12 Mart 2018 Pazartesi

SİNAN MEYDAN : II. ABDÜLHAMİT Mİ?



SİNAN MEYDAN : II. ABDÜLHAMİT Mİ?

12 Mart 2018

Gaspıralı İsmail Bey 1 Kasım 1907'de Kahire'deki bir konferansında İslam dünyasının içler acısı halini şöyle dile getiriyordu: "Üç yüz milyonluk bir milletin (Müslümanların) otuz vapurlu bir şirketi bahriyesi beş milyon sermayeli bir bankası mevcut değildir…"

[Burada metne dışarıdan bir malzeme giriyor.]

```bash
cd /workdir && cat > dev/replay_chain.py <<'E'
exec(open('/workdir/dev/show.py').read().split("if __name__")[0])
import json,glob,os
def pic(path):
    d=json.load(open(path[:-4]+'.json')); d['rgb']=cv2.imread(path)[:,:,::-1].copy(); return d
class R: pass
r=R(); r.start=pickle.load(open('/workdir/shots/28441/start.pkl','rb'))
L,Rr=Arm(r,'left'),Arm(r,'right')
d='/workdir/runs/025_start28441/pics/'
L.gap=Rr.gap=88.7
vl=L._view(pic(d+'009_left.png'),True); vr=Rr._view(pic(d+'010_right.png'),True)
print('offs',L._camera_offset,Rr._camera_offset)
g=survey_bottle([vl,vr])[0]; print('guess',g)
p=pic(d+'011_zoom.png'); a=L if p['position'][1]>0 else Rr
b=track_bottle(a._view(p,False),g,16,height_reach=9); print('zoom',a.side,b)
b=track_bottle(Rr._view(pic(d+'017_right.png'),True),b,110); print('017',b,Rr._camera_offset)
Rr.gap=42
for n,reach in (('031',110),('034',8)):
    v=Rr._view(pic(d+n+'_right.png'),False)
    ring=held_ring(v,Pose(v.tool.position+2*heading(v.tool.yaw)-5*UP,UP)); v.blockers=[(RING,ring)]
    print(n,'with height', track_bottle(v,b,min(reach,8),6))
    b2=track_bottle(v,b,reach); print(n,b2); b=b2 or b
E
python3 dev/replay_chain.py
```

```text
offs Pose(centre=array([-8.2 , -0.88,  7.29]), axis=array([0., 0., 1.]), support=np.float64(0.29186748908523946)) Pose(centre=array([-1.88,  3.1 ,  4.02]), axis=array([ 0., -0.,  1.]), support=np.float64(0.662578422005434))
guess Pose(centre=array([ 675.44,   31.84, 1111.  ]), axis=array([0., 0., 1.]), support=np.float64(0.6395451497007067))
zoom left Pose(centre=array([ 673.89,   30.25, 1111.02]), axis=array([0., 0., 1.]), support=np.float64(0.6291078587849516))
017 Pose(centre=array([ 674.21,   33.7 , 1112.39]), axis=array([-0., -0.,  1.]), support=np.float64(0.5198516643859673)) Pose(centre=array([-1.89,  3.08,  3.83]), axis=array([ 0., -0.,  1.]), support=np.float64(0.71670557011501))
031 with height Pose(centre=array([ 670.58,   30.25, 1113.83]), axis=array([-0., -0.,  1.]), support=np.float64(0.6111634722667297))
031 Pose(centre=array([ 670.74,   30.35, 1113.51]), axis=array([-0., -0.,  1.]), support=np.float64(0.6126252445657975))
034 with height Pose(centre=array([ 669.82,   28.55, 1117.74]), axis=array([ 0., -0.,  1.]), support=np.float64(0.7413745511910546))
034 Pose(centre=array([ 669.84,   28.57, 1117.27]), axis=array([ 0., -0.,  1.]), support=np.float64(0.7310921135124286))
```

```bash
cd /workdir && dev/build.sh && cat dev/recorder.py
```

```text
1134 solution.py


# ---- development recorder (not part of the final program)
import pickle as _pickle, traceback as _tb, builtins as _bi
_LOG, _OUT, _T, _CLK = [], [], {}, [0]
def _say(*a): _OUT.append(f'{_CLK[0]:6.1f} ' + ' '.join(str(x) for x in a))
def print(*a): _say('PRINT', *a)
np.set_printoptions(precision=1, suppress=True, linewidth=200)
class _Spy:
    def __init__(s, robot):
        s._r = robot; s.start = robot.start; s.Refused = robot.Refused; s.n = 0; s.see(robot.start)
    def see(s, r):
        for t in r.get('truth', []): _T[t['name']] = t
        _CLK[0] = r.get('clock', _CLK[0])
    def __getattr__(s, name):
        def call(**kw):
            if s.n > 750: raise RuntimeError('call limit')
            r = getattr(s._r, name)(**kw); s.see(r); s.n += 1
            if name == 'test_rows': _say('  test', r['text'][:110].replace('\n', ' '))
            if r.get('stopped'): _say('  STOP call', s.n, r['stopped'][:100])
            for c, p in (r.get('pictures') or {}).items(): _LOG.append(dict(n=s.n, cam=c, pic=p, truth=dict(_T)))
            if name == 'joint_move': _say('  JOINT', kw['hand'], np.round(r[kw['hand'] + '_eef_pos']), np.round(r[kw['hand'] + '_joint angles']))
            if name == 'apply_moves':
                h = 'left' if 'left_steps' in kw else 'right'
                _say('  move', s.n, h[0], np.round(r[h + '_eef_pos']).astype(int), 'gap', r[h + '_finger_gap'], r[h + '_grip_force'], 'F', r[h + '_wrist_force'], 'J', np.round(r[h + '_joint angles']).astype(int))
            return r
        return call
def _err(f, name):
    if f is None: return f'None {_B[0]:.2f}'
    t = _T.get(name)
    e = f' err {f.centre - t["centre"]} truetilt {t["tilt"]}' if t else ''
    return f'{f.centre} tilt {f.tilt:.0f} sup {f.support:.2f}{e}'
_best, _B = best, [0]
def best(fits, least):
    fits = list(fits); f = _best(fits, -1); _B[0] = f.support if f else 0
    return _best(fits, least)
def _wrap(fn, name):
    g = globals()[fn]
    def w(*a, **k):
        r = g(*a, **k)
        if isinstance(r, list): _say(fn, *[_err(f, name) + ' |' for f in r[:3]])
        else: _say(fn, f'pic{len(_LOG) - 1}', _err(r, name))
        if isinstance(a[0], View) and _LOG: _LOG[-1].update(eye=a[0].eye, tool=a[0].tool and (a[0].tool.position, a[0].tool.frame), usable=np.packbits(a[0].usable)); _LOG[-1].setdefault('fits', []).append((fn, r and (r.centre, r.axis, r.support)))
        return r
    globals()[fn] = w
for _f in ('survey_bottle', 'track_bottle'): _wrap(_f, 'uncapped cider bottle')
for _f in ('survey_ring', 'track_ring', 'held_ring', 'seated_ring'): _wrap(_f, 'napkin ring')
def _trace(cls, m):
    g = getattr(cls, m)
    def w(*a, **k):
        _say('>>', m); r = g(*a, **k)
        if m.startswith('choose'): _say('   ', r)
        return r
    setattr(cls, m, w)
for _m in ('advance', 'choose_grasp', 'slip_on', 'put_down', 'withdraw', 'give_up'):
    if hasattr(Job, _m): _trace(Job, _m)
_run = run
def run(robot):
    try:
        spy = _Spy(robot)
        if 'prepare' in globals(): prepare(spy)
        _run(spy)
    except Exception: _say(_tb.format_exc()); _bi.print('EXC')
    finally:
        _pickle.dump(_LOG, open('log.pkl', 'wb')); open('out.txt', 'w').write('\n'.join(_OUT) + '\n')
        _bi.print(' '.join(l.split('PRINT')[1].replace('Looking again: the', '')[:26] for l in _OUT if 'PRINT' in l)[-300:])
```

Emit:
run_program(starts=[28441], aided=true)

Son zamanlarda II. Abdülhamit üstün özelliklere sahip dini bütün siyaset dehası bir "ulu hakan" olarak tanıtılıyor. Aslında bu "Ulu Hakan II. Abdülhamit" portresi "Abdülhamit'i anlamak her şeyi anlamak olacaktır" diyen Necip Fazıl'a aittir. Buna karşı bir de Abdülhamit karşıtlarının "Kızıl Sultan II. Abdülhamit" portresi vardır.

Peki ama gerçek nedir? Ulu hakan kızıl sultan ikileminin ötesindeki gerçek II. Abdülhamit kimdir?

OPERADAN HOŞLANAN BİR PADİŞAH

II. Abdülhamit dünyaya kapalı ve bağnaz bir hükümdar değildi. Dünyayı takip eden Fransızca bilen sanatla ilgilenen; klasik müzikten operadan tiyatrodan zevk alan polisiye romanlar okuyan gençliğinde içki içen el sanatlarına meraklı iyi bir marangoz bir hayvansever eğitime önem veren çağdaş okullar açan ve her geçen gün kan kaybedip dağılan Osmanlı'yı çok zor koşullarda ayakta tutmaya çalışan bir monarktı.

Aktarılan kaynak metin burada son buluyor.